Может быть, главной ошибкой картины было наличие в ней чрезмерного количества задач разного уровня сложности. Концептуальная ясность григорьевской жизненной философии растворилась в многоплановости драматургических посылов. Манера изложения предполагала и открытое забрало, с одной стороны, и иронию — с другой. И утверждение набивших всем оскомину понятий и инверсию, переосмысление их. И рациональность плаката и эмоциональность интимного чувства. И обнаженный пафос и сокровенность душевной жизни. Таковы были правила игры, но не все, даже эрудированные и подготовленные, зрители смогли их принять. Лозунг, возникавший среди потока чувства, казался оскорблением чистому вкусу, ирония не совмещалась с искренностью. Виктор Розов, например, решил, что вся первая часть фильма насквозь иронична — герои уж там чересчур голубые, все слова невыносимо правильные. Он мне так и сказал: “Вообще-то фильм хороший, только иронии вам чуть-чуть не хватило”. А когда я попытался объяснить, что все это для меня серьезно, то критик Лев Аннинский, присутствовавший при том же разговоре, пришел в ярость и разделал меня под орех в “Комсомольской правде”. Он не мог поверить, что все это было сказано искренне, а коли нет искренности, то и автор приспособленец, конъюнктурщик, одним словом, негодяй, и церемониться с ним нечего.

Были зрители, которые поддались наркозу первой мажорной части, они меня упрекали за черно-белый конец: “Зачем ты его приклеил?” Среди этих зрителей, как ни странно, оказался Сергей Аполлинариевич Герасимов.

Другие, напротив, бранили первую часть, говорили: “Зачем тебе эти розовые сопли? Это все дурной тон, подражание Лелюшу, кривляние под Запад. Вот во второй части мы узнаем тебя, твой реализм. Это правда. Это кино”.

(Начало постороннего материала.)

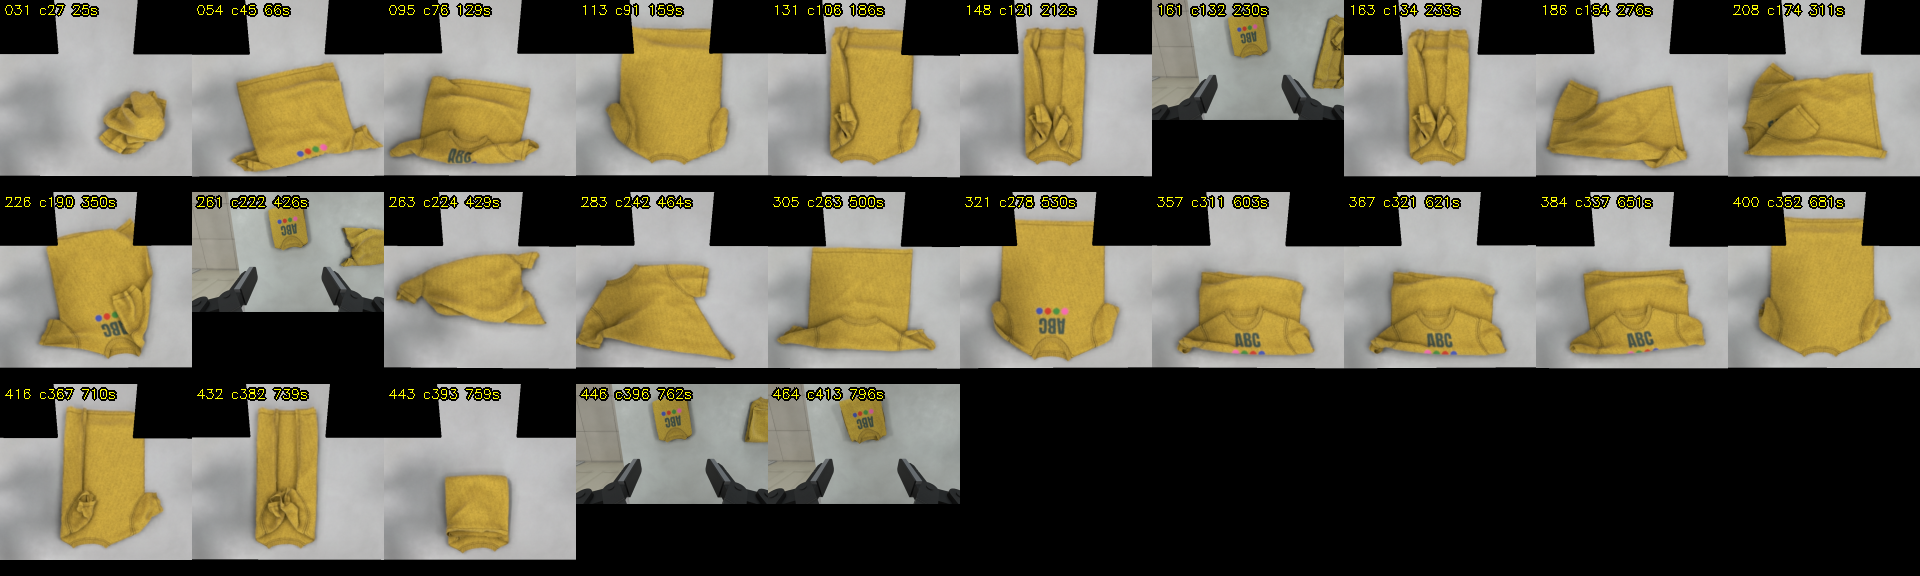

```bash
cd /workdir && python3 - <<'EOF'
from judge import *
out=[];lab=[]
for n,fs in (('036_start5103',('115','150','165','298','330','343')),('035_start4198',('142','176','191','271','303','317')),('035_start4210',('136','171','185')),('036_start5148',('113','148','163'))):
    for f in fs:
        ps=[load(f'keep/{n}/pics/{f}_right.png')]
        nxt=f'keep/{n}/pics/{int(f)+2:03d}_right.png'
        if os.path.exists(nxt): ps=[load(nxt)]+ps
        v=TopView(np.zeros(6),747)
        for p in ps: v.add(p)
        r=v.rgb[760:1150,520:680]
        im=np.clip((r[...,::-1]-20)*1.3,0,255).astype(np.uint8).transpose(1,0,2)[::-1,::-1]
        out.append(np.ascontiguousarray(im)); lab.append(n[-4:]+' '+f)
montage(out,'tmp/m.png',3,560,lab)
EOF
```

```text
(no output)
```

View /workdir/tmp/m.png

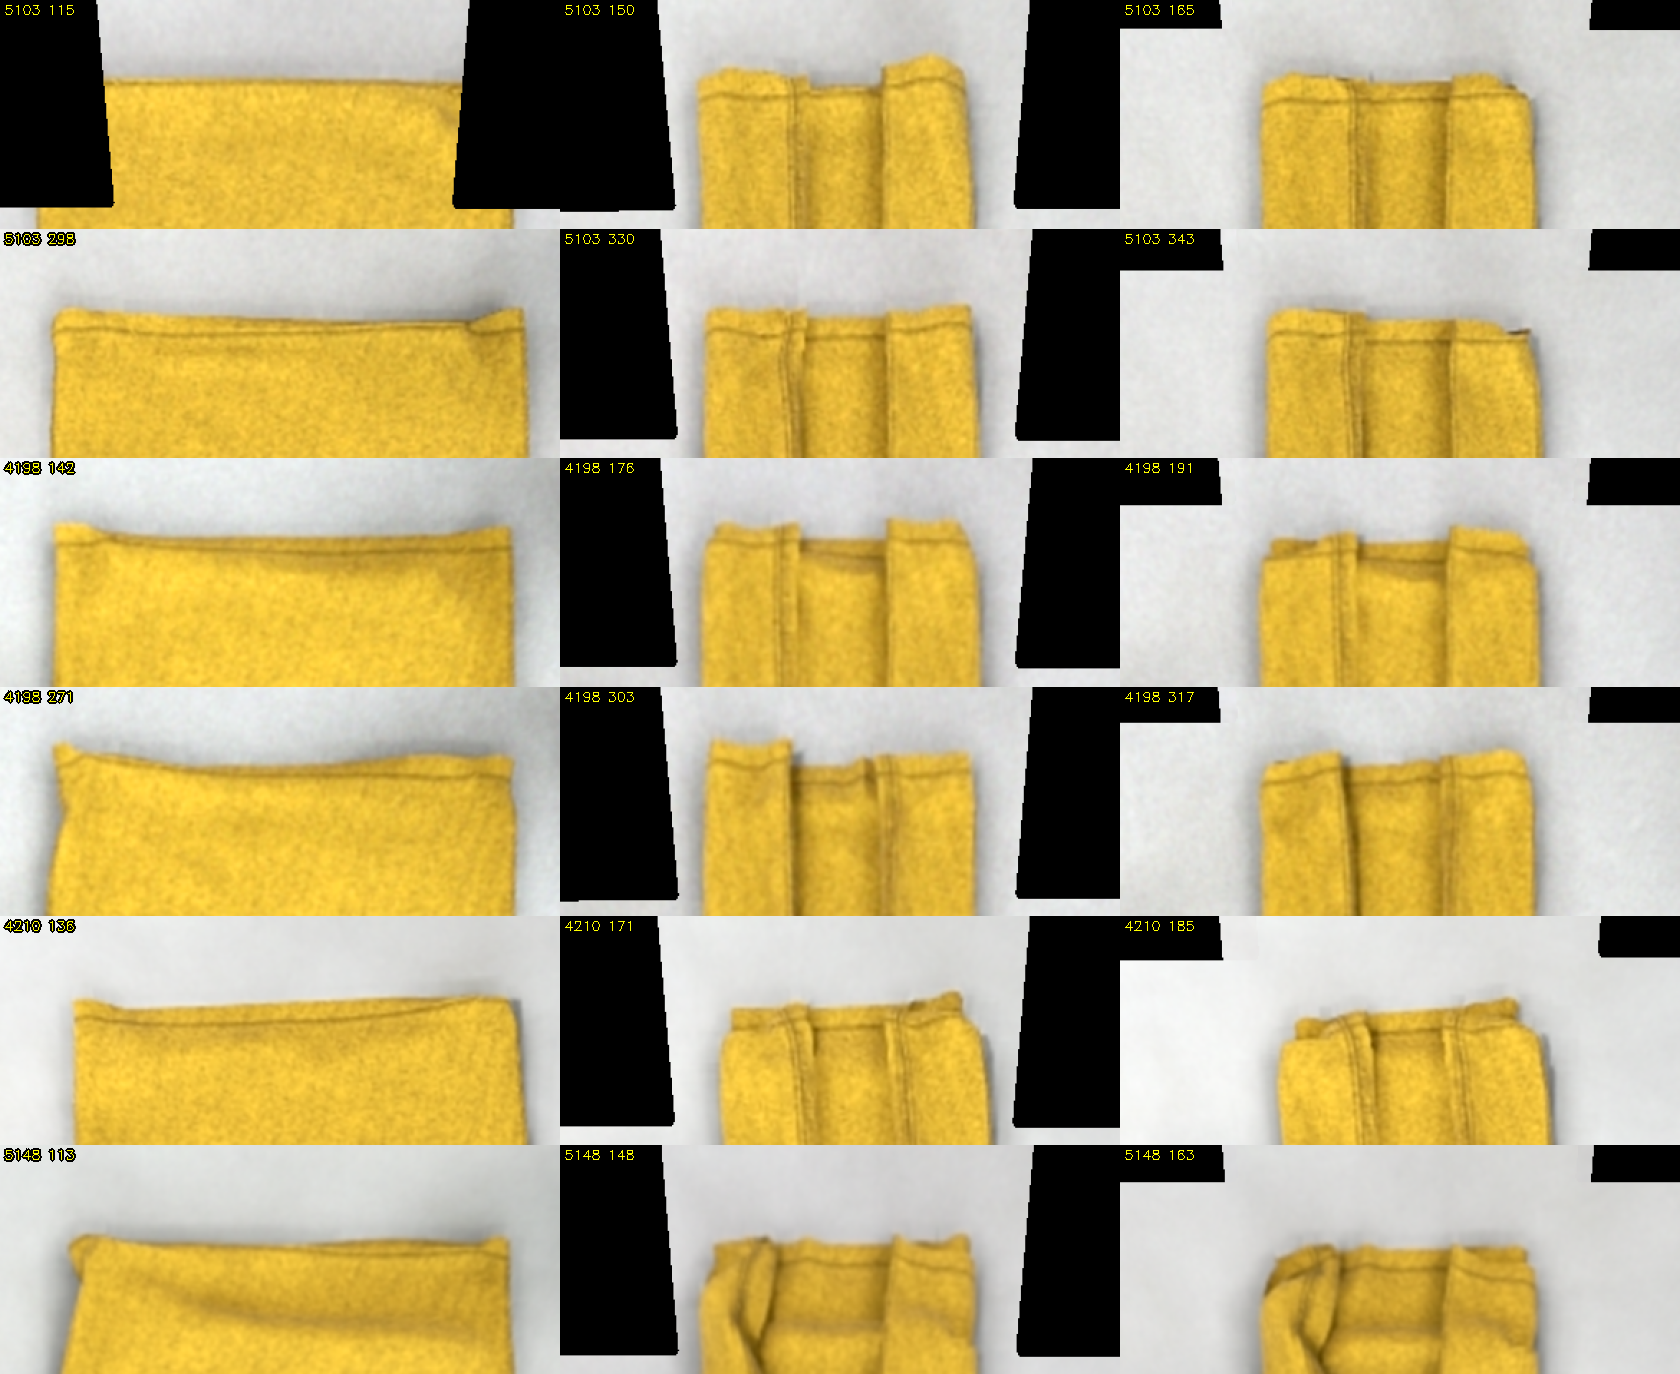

Бернардо Бертоллуччи, которому я показывал картину в Италии, вообще в ней ничего не понял. Он сказал: “Как же так? Мы, левые художники, боремся у себя в Италии со всем этим американским стандартом — мотоциклами, длинноволосыми прическами, гитарами, со всей этой буржуазной пошлостью, а ты возвел ее в ранг идеала. Фильм ужасен!” Как ни парадоксально, в этом плаче его критика мало отличалась от гневных писем жильцов из какого-то жэка, бранивших меня за проповедь распущенности нравов и за то, что Трубач трубит по ночам, мешая отдыхать трудящимся.

Я не склонен упрекать кого-либо из зрителей за непонимание того или иного в картине. Зритель, как говорится, всегда прав, на то он и зритель. Я сам был должен думать о том, как предупредить непонимание, подумать о языке фильма, о каких-то излишних поверхностных раздражителях, от которых можно было бы картину избавить, не проиграв в смысле и сути.

Я не склонен упрекать своих зрителей и в предвзятости — это критики порой приходят смотреть фильмы с уже готовым отношением к ним. Обычный же зритель, как правило, не знает, что ему сейчас покажут, как он к этому отнесется, будет ли он свистеть или аплодировать. Но есть вещи, вызывающие у него идиосинкразию. Причем очень часто это идиосинкразия к форме, а не к сути. Из-за частого употребления формы выветрилась суть.